In the current context the media will have us
believe that corruption fighters like Anna
Hazare or Arvind Kejriwal have
come up because politicians have become unaccountable or have decimated our
institutions. Only partly true. This is an outrageous half-truth that is being
spread. Their spurious argument is that these activists have taken the place of
the Opposition in a democracy. This is as far from the truth as Russian is from
Tamil. These activists have come up because our media has failed. Our media has
stopped being a watchdog. Whatever IndiaToday unearthed about Khurshid may
have been possible with all other scams too. Our media failed. Whatever other
scams were unearthed by CAG could have been done by the media too. How many
times have media used RTI to expose govt misdeeds? Why should a country
even need specialist “RTI activists”
as they call them? If a small journal like The Pioneer and J. Gopikrishnan
could expose the 2G scam what does it say about other news media with greater
muscle and influence?
Far from exposing, many in the news media have, in
fact, been operating as defence lawyers for the criminals in the govt and
politics. With most media celebs
swarming around NCR like insects attracted to the honeypot, they fail to
acknowledge most crimes have happened right under their own noses. Much of
the news media is also now a “political party” that is part of the crime. The
anti-corruption activists have replaced not politicians or Oppositions but the
news media which is too busy with Bollywood, Saas-Bahu stories, silly
Cricketainment and Tamasha in general. At a time like this investigative
journalism should have peaked but in India it’s practically dead. That is why I consider a corrupt media the
first and biggest threat to our democracy more than politicians.
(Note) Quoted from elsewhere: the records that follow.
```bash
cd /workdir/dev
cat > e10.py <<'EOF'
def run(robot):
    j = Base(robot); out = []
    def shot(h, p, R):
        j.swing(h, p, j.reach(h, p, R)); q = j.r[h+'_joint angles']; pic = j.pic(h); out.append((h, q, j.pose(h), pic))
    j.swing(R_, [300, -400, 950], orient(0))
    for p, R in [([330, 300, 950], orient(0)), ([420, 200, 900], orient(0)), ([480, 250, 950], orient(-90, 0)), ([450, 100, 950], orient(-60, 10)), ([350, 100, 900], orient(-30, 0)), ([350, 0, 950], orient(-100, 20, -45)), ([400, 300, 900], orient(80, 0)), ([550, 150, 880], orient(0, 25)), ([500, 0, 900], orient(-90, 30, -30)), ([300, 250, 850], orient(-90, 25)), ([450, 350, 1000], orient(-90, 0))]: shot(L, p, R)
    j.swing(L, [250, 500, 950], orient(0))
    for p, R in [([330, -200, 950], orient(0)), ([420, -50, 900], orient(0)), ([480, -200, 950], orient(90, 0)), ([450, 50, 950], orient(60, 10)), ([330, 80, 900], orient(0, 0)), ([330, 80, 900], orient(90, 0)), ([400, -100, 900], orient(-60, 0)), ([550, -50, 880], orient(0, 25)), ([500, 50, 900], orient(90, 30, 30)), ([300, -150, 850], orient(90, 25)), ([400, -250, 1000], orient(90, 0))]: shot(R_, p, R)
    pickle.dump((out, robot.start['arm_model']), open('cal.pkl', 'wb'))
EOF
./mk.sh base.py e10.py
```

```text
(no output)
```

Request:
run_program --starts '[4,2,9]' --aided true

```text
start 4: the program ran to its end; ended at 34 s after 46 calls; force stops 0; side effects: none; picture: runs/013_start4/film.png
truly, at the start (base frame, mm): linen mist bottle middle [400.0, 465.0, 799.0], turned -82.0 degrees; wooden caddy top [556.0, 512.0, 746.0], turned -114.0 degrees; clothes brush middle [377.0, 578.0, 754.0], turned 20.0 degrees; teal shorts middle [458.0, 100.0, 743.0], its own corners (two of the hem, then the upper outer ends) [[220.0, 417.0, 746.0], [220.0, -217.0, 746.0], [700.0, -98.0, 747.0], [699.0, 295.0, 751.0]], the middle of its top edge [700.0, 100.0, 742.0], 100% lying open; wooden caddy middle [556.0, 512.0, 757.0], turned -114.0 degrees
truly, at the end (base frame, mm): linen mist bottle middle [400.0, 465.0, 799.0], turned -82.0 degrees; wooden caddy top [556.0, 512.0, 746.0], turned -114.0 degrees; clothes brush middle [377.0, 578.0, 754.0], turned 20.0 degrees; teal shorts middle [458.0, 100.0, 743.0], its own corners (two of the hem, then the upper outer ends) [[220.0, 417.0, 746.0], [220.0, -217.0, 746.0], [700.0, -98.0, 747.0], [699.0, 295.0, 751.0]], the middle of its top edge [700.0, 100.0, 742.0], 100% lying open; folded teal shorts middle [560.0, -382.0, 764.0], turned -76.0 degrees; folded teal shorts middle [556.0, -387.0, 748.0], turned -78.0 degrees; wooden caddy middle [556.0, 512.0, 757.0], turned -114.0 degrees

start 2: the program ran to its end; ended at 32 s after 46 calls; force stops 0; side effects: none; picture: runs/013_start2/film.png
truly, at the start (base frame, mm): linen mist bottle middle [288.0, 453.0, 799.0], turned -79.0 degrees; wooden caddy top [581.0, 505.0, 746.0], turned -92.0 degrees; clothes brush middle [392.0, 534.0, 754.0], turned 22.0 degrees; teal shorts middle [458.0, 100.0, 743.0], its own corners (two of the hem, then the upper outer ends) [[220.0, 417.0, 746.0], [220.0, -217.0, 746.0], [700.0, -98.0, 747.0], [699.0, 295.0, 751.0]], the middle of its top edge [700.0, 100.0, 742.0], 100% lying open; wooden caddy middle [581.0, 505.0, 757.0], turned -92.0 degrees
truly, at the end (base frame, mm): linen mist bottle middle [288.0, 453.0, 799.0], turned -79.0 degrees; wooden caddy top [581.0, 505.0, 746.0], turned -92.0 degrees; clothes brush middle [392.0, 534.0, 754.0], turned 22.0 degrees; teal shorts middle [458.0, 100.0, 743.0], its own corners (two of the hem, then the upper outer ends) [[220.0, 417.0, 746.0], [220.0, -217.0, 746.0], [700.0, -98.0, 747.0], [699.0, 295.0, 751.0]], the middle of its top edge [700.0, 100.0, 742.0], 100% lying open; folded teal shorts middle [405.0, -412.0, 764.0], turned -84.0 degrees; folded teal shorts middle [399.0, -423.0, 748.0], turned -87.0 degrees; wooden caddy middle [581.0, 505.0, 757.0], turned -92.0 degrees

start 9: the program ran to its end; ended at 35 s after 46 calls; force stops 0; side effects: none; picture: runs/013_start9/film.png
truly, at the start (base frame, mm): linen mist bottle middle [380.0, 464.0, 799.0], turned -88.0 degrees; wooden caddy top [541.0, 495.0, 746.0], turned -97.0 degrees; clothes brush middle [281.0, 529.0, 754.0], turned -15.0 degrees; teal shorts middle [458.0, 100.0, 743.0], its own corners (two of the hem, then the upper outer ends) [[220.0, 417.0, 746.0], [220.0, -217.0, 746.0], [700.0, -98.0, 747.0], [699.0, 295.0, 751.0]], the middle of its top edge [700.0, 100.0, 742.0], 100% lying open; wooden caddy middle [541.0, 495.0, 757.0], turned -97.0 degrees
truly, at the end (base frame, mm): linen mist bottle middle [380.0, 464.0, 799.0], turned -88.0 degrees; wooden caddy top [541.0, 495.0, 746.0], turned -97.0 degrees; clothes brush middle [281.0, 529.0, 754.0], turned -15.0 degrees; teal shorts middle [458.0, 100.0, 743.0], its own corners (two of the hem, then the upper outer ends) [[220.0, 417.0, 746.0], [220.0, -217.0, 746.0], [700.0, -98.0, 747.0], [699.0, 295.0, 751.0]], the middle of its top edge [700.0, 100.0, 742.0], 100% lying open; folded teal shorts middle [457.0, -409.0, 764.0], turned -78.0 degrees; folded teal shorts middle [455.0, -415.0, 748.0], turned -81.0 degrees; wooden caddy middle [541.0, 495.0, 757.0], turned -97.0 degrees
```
Many posts on MediaCrooks have been based on readers’
comments. Many have come through emails that I receive. Where possible they
have been acknowledged. There are many individuals who have recommended the
blog through Twitter, Facebook, SocialMedia forum and even in private circles.
Many SM sites have reproduced posts from here. There are professional online
news sites that have used content from here. Even IAC has prominently featured
some posts on their site. I would love to thank every individual and entity
that helped to spread the blog and its message. Naming each of them would make
a very long list and run into many posts long.
I would just
like to thank all of you for reading and for supporting this site. It is
more than I ever expected. I also hope many more such sites come up and many
more write about issues that concern all of us in general.